Borrowing Next Door: Subtraction with Regrouping
When a column doesn't have enough, you borrow a bundle of ten from your neighbour.
The borrowing rule — one trade at a time
Imagine the digits in each column as a stack of coins. When the top stack (minuend digit) is too small to give away the bottom amount (subtrahend digit), you reach over to the next column, take one bundle (1 ten = 10 ones, 1 hundred = 10 tens, etc.) and break it open into ten individual coins of the current size.
Example: 53 − 28. In the ones column, 3 − 8 is impossible, so we borrow 1 ten from the tens column.
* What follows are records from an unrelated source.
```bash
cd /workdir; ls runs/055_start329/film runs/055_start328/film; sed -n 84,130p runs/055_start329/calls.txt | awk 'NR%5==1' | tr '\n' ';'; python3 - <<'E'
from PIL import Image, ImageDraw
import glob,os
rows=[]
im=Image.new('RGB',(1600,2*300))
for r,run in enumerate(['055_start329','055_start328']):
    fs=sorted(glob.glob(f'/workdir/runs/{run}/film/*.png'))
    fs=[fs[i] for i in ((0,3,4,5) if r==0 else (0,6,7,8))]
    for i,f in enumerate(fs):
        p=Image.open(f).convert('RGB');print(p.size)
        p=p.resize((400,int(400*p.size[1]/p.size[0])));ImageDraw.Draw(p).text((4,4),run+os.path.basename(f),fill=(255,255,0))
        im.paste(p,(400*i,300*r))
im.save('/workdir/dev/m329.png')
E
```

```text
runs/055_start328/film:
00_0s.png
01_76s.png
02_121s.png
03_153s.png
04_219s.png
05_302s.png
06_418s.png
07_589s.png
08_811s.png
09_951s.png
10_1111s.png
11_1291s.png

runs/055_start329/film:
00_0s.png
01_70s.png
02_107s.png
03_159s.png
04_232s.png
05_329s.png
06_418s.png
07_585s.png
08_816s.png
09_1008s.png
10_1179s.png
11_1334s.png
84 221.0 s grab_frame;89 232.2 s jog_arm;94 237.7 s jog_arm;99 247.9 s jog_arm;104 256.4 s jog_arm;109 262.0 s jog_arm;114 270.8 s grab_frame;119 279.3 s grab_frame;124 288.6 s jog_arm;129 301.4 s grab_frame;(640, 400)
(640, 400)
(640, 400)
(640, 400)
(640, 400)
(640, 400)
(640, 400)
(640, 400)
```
That ten becomes 10 extra ones, making the ones digit 13. We subtract: 13 − 8 = 5. The tens column shrinks by 1 (5 becomes 4), then 4 − 2 = 2. Answer: 25.
300 − 148 looks scary because there are nothing in the tens or ones columns to borrow from. The fix: work left until you find a non-zero digit. Borrow 1 hundred → it becomes 10 tens. Then borrow 1 of those tens → it becomes 10 ones. Now the ones column has 10, the tens column has 9, and hundreds has 2.
Chain: 300 → (borrow 1 hundred) → 2 hundreds, 10 tens → (borrow 1 ten) → 2 hundreds, 9 tens, 10 ones. Now subtract column by column.
After any subtraction, verify: answer + subtrahend = minuend. If 300 − 148 = 152, then 152 + 148 should equal 300. Addition and subtraction are inverse operations — this check costs 30 seconds and catches carry errors instantly.
- Ones: 3 − 7 is impossible. Need to borrow, but the tens digit is 0.
- Chain trade: borrow 1 hundred → 3 hundreds becomes 2 hundreds, 10 tens.
- Then borrow 1 ten → 10 tens becomes 9 tens, 10 ones.
- Now ones: 10 + 3 = 13 ones. 13 − 7 = 6.
- Tens: 9 − 5 = 4.
- Hundreds: 2 − 2 = 0.
- Answer: 146. Check: 146 + 257 = 403. ✓
- All lower columns are zero — chain trade from thousands.
- 6 thousands → 5 thousands, 10 hundreds → 5 thousands, 9 hundreds, 10 tens → 5 thousands, 9 hundreds, 9 tens, 10 ones.
- Ones: 10 − 6 = 4.
- Tens: 9 − 5 = 4.
- Hundreds: 9 − 4 = 5.
- Thousands: 5 − 3 = 2.
- Answer: 2,544. Check: 2,544 + 3,456 = 6,000. ✓
Check your understanding
- Regrouping (borrowing) trades one unit of a higher place for ten units of the current place.
- When a column has a zero, chain-trade leftward until you find a non-zero digit.
- Always check subtraction by adding the answer and the subtrahend — the result should equal the minuend.
- The number of ones/tens/hundreds does not change the total value — only how it's grouped.
- Carry out one column at a time, right to left, and mark crossed-out digits clearly.